In May of 2006, I graduated from college and prepared to enter The Real World. I’d been readying myself mentally for months like most of my peers. After a quick trip to Israel, I came home and started my first job at a big PR firm in June. By August, I was living in a one-bedroom apartment in Lakeview. I was self sufficient, spending weekends with friends, exploring over 21 life in the city, and in the throes of a wonderful, exciting new relationship. I was following “my plan.”  I thought I was all set, and that I was a real adult.

And then my perfect vision of independent adult life came crashing down. Following my 23rd birthday in October, my mom was diagnosed with stage III breast cancer. The doctors told us it had already spread to several of her lymph nodes and that she would need immediate surgery, followed by courses of chemotherapy and radiation treatments.

My family is very close. My mom is the center of this universe. My universe. I’m her only child (my sisters are from my dad’s first marriage) and we’ve always been extremely close. How could this happen to the most important person in my life?

I can’t begin to express what it feels like to learn that your mother’s health, well being and general existence in your life is really, seriously, suddenly threatened. To say that I (and the rest of my family) took my mom’s ability to be that center for granted would be a huge understatement.

My mom is the type of mother who when I called to complain about a particularly stressful week in school would fly out from Chicago to upstate New York for the weekend accompanied by my dog, a few books and her Sudoku puzzles to sit in the school library and keep me company while I studied for many straight hours.

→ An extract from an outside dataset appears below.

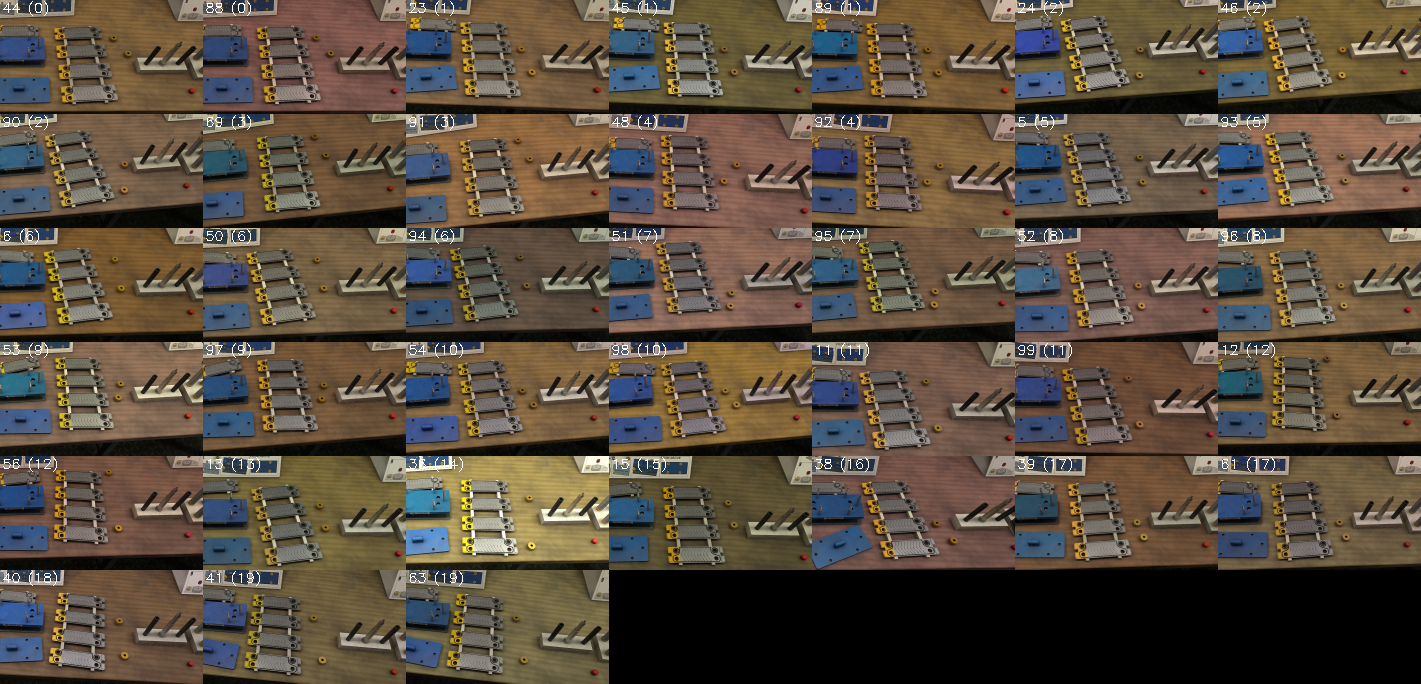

The sudden fear of losing her took over my life and the lives of my sisters, my dad, my aunts, my cousins, so many people who always turned to her first in any crisis.

The first few weeks following the diagnosis are still a blur. It was hard for any of us to think. My mom told us from the start that she didn’t want to listen to all of the dire medical pronouncements (I learned quickly that doctors refuse to be even slightly optimistic).

She needed us to go to be her ears, to meet and to interview several oncologists and surgeons before we, as a family, choose a course of action. This was the first time that my mom had really asked us for help. We all immediately reacted. My sister cancelled her family vacation. My aunt flew in for an indefinite stay from San Diego. I got time off from the new job that had seemed so important a few short months before. For the first time ever, we rallied around my mom.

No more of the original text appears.